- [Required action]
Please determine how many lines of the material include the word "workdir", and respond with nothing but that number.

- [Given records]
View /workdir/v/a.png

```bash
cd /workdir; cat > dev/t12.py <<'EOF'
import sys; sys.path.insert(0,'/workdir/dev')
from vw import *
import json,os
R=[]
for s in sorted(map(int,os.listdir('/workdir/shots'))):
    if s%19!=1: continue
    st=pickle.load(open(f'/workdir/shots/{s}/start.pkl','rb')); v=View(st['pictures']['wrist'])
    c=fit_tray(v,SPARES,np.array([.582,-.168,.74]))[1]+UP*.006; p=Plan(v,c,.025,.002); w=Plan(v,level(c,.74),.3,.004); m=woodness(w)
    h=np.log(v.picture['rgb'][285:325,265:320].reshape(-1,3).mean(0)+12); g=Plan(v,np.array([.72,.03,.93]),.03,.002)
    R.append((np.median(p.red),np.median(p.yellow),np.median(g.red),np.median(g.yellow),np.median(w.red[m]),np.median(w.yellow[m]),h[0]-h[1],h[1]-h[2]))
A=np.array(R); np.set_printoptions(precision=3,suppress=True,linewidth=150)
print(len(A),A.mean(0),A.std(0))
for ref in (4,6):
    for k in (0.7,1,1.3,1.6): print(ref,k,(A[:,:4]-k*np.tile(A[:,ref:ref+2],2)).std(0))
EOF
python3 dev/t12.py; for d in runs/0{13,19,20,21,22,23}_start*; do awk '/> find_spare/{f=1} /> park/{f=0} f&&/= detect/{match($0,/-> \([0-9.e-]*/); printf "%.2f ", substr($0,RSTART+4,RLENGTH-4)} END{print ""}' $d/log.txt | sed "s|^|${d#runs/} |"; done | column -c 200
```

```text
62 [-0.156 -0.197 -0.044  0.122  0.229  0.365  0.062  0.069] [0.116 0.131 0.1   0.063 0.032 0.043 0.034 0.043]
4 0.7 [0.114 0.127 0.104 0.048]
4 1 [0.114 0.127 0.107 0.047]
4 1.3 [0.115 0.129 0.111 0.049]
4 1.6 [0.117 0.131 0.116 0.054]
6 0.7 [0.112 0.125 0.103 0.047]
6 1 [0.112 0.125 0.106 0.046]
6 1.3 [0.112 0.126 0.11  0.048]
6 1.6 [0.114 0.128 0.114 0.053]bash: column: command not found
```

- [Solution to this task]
5